Поморщился с досадой: я прервала строку.
– Ну, что ты?
Я взяла стул, села напротив.
– Несчастье, Дед.
И выговорила.
Совершая эту жестокую операцию, я видела ясно, при ярком свете солнца, какой он старый, как отекло лицо, какие синие губы, как он горбится в кресле. Маленький старичок. Только руки прежние, молодые, куоккальские. Но руки дрожат.
Он всхлипнул – без слез – и попросил принести из кабинета бумагу и конверт: письмо Зинаиде Николаевне.
Я принесла. Хотела остаться возле, но он не позволил.
– Иди, иди, я сам.
Я спустилась в сад, нарезала вишневых веток – целую охапку – и снова поднялась к Деду: за письмом.
Он уже был выпрямившийся. Расспросил меня о болезни, о последних днях Бориса Леонидовича. Я рассказала то немногое, что знала от Асмуса.
Взяла письмо, цветущую охапку – и туда.
На пастернаковской дороге (которая, смеху ради, называется улицей Павленко) я встретила Веру Васильевну {137} . Пошли вместе.
Пустая дорога. Яркое солнце. Жара.
Ворота распахнуты настежь. Бездомье, ничейность, брошенность, осиротелость.
Пустыня двора залита солнцем.
Нас облаяли две собаки, одна маленькая, другая большая.
Мы вошли в дом через левое крыльцо, никого не встретив. Постояли в прихожей. Ни звука, ни голоса.
На полу ведро с водой, и в нем гладиолусы. Направо, в спокойной столовой, на столе, большая ваза с цветами.
Я толкнула дверь в комнату налево – в ту самую, где я говорила с ним в день исключения из Союза.
Оглядевшись, не сразу поняла: это он лежит на узкой раскладушке, слева у стены, укрытый простыней.
Вера Васильевна откинула простыню.
Лицо искажено. Уста запали. И глаза. Глубоко подо лбом темные, черные, округлые веки.
Я начала укладывать вдоль тела ветки. Но тут вошла Берта Яковлевна Сельвинская и очень громко сказала нам, что класть цветы сейчас нельзя и открывать лицо нельзя. Засунула мои веточки в ведро у двери.

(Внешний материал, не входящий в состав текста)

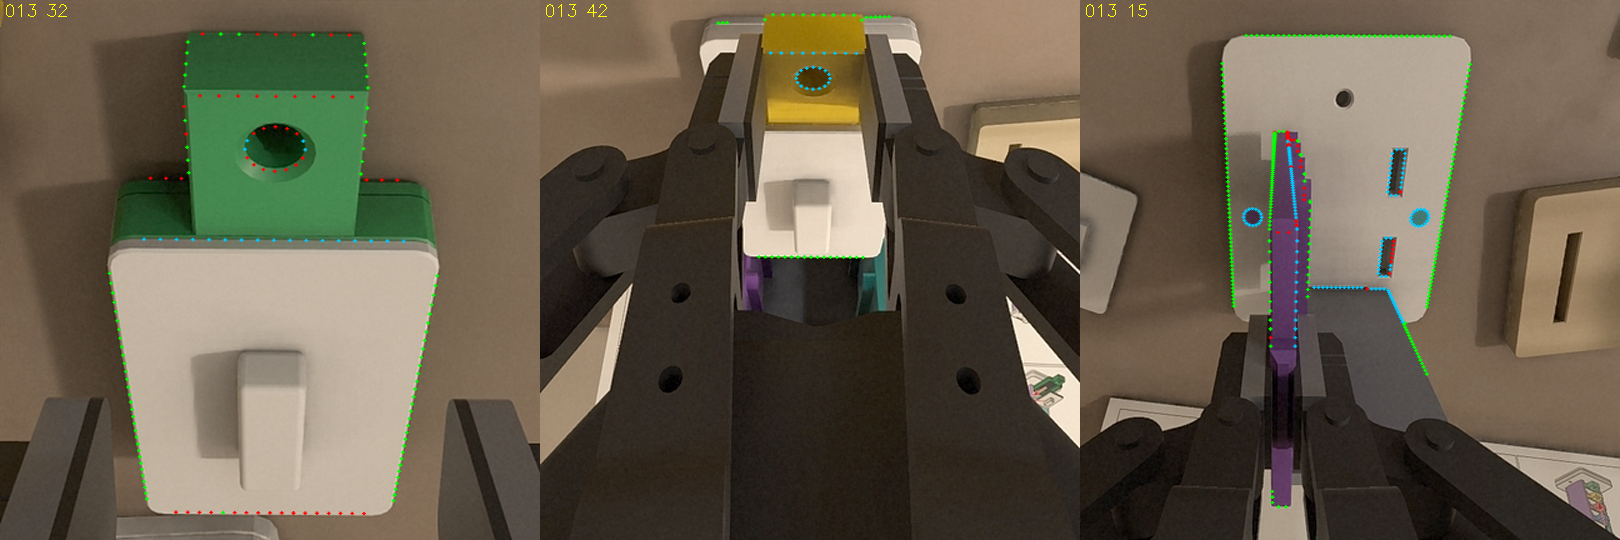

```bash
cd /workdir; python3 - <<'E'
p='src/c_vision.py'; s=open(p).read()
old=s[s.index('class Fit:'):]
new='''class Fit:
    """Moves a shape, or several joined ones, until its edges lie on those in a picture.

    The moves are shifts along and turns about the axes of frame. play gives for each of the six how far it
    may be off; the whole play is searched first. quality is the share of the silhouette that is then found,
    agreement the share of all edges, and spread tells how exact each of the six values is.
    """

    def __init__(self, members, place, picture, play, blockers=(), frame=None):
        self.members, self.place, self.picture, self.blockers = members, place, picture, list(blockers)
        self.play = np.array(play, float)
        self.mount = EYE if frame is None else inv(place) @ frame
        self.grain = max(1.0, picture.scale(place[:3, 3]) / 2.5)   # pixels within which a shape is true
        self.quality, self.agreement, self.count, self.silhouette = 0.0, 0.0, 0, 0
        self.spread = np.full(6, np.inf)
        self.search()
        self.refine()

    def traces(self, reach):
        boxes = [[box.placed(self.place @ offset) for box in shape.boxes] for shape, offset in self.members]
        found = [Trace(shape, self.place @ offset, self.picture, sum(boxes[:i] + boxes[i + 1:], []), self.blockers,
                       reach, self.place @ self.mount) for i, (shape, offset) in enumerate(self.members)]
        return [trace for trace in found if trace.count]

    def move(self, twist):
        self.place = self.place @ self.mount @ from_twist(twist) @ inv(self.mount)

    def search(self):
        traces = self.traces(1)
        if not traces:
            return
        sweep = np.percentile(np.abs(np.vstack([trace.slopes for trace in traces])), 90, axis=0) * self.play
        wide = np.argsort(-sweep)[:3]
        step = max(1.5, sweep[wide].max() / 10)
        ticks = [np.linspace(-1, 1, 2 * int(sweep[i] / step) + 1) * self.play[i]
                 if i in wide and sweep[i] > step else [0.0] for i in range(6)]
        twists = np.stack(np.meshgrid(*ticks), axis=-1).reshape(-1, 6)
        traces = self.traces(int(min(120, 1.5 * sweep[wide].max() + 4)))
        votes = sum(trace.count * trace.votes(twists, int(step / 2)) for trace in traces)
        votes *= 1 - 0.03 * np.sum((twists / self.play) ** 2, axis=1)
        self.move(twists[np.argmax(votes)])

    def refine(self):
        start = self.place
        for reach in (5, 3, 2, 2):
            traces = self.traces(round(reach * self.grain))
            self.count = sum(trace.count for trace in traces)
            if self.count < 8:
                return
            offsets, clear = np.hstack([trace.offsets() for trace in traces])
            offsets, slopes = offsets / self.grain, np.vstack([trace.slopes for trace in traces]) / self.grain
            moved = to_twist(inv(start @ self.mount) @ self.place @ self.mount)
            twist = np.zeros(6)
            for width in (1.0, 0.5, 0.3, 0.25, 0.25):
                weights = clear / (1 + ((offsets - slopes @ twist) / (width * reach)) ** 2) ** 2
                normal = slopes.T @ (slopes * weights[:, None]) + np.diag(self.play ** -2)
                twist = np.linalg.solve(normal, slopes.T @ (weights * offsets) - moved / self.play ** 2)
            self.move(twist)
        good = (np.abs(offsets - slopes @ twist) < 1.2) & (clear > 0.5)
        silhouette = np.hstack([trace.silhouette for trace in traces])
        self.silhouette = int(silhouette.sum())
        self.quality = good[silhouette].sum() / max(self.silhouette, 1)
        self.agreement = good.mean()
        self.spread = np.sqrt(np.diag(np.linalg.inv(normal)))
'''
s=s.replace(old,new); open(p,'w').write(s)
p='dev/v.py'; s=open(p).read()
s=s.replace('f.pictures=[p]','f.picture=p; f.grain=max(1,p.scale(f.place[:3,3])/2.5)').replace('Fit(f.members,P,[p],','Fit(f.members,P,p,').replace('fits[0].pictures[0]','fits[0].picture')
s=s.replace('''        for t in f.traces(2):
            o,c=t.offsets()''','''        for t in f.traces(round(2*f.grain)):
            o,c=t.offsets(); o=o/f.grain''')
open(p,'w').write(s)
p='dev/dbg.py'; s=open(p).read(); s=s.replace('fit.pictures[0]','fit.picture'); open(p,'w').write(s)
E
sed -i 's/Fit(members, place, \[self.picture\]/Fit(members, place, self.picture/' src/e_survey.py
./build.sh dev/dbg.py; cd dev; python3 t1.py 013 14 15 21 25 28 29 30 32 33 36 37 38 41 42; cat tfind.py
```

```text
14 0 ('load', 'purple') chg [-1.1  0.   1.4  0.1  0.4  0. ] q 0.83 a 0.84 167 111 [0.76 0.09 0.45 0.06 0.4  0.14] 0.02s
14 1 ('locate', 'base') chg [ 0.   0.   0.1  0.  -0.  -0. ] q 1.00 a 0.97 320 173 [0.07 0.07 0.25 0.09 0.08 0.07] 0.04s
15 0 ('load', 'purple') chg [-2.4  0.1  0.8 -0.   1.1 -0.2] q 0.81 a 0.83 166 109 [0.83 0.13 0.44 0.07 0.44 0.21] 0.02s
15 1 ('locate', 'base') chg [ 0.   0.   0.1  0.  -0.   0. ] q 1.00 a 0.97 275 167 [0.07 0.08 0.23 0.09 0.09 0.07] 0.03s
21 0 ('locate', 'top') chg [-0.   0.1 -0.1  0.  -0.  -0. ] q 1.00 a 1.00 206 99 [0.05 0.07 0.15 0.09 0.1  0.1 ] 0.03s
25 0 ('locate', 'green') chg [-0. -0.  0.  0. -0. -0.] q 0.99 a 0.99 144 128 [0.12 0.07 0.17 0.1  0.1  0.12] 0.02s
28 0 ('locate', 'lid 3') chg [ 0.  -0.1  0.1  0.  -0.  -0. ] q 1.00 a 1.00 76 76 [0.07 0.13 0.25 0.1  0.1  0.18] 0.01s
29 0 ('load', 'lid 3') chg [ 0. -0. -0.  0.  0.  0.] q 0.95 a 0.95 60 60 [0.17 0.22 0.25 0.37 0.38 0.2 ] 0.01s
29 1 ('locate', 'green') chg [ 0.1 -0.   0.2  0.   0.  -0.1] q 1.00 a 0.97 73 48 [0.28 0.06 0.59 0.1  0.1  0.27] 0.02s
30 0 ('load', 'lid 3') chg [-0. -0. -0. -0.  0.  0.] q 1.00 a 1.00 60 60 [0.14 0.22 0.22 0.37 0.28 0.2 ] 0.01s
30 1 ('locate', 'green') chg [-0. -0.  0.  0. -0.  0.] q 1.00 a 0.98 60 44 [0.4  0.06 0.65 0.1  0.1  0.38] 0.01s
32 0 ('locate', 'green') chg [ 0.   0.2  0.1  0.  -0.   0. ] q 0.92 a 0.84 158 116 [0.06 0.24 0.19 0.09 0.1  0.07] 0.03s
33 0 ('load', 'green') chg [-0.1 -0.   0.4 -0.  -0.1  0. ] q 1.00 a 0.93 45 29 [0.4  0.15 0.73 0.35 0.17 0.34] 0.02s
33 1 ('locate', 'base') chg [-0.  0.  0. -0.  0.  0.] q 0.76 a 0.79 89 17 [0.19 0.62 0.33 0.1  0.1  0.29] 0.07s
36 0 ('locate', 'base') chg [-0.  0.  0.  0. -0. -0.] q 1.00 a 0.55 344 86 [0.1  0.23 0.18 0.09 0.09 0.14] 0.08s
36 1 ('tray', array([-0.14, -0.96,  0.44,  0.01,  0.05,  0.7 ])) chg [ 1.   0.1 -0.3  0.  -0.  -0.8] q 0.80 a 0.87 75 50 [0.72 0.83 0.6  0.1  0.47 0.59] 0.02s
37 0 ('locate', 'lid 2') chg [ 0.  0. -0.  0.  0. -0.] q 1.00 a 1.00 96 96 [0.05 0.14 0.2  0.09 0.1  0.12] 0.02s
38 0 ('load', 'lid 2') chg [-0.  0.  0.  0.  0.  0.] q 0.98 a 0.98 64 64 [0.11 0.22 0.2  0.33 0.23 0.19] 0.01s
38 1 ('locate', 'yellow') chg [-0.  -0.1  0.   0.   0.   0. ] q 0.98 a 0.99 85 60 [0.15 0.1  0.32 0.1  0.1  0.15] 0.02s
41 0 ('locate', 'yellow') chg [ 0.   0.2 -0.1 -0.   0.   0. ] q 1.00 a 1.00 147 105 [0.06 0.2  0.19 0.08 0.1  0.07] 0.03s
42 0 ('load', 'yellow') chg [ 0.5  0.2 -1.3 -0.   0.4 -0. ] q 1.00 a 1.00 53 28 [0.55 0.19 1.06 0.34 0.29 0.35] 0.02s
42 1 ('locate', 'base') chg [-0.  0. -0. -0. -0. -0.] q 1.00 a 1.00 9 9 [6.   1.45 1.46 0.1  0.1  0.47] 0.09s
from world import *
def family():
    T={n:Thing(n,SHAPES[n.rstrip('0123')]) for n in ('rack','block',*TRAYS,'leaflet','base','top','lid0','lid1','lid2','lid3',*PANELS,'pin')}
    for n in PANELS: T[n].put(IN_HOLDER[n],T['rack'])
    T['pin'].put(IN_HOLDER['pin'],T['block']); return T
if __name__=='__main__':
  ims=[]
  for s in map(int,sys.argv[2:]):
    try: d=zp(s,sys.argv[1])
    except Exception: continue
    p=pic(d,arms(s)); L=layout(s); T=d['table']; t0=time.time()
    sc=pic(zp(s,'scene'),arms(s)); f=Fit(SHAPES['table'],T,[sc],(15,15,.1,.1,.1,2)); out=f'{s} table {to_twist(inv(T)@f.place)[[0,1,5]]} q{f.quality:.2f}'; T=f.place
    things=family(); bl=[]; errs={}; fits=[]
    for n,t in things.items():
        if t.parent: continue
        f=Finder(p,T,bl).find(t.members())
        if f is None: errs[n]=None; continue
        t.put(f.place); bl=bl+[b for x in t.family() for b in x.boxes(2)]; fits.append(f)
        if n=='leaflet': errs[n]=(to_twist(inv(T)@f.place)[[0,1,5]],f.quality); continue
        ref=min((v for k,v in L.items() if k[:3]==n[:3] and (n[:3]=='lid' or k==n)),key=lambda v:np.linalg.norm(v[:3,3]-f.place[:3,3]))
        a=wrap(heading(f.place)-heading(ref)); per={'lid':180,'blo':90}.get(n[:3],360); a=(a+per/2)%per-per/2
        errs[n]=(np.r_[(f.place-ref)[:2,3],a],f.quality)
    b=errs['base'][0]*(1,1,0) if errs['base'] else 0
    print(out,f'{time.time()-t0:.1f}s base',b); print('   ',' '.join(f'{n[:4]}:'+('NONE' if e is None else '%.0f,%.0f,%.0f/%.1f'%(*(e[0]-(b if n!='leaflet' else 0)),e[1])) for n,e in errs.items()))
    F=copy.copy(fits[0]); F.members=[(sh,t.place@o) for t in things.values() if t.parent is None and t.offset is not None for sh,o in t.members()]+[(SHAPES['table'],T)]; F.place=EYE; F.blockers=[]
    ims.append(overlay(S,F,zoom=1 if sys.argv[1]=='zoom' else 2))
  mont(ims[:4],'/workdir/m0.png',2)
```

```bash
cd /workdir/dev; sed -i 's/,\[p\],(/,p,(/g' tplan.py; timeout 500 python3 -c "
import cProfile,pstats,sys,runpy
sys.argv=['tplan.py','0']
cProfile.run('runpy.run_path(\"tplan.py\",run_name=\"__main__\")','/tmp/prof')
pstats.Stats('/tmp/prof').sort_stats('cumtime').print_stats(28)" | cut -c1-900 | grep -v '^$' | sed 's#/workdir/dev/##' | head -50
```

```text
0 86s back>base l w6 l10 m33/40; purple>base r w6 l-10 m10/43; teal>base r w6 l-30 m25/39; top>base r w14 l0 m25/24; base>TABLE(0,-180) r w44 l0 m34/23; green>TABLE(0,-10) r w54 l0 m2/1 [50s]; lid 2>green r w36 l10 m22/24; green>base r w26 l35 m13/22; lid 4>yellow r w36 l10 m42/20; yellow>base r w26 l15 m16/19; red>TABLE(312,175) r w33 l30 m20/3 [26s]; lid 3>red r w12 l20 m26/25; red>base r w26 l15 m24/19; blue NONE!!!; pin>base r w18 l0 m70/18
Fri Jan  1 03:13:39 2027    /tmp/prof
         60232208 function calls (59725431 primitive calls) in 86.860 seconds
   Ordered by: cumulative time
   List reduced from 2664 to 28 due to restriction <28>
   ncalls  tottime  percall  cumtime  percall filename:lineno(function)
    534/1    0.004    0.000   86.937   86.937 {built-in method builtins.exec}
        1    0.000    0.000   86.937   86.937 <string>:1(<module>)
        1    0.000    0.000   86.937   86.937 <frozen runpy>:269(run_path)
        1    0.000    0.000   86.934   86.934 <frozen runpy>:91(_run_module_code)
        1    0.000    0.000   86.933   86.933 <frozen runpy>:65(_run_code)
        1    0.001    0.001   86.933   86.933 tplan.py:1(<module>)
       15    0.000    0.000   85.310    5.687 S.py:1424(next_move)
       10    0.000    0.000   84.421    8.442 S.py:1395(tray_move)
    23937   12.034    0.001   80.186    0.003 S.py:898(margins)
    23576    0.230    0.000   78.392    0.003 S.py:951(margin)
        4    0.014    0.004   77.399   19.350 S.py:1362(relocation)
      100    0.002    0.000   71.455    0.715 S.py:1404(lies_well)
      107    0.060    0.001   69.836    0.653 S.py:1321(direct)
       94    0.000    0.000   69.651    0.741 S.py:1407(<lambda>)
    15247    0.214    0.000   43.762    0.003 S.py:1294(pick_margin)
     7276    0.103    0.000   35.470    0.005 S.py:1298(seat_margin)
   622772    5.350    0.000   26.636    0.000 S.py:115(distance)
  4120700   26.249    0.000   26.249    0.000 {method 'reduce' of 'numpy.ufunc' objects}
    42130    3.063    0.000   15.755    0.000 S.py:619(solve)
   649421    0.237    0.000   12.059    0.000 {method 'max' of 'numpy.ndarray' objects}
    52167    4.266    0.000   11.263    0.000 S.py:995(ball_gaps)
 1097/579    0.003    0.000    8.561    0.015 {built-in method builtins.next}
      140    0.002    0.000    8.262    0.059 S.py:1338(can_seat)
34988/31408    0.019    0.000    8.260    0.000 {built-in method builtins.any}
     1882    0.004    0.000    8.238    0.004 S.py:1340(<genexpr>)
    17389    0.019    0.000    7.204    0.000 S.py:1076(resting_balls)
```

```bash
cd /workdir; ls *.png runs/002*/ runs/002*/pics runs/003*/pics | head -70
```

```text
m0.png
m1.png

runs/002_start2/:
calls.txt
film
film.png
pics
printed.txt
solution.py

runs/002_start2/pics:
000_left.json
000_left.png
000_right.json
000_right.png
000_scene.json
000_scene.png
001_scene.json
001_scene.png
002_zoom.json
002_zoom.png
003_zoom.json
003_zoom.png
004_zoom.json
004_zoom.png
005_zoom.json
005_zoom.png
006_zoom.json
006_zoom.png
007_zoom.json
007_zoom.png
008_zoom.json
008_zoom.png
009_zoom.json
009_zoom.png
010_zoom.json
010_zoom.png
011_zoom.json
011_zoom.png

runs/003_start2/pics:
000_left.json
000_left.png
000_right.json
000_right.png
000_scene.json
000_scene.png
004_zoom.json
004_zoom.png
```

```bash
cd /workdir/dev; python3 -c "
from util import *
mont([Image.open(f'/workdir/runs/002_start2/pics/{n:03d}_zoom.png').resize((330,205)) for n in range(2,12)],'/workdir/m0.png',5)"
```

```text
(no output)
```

Я передала ей письмо для Зинаиды Николаевны, и мы ушли.
Двор был по-прежнему пуст, но на дороге уже началось шевеление. Кто-то топтался у ворот, кто-то что-то фотографировал. Видела я только двоих, но спиною чувствовала – как тогда! – что и поле, и дорога простреливаются незримыми взглядами.
Вера Васильевна пересказала мне слух, которым мне противно марать свою тетрадку: будто из Союза к Зинаиде Николаевне приезжал Воронков, предлагал ей, что Союз возьмет похороны на себя, если она разрешит поставить гроб в ЦДЛ.
(«Союз Профессиональных Убийц» – так называл Союз писателей Булгаков.)
Зинаида Николаевна, к чести ее, отказалась.
Дед снова слег.
Опять вызывали врачей, терзаясь телефоном.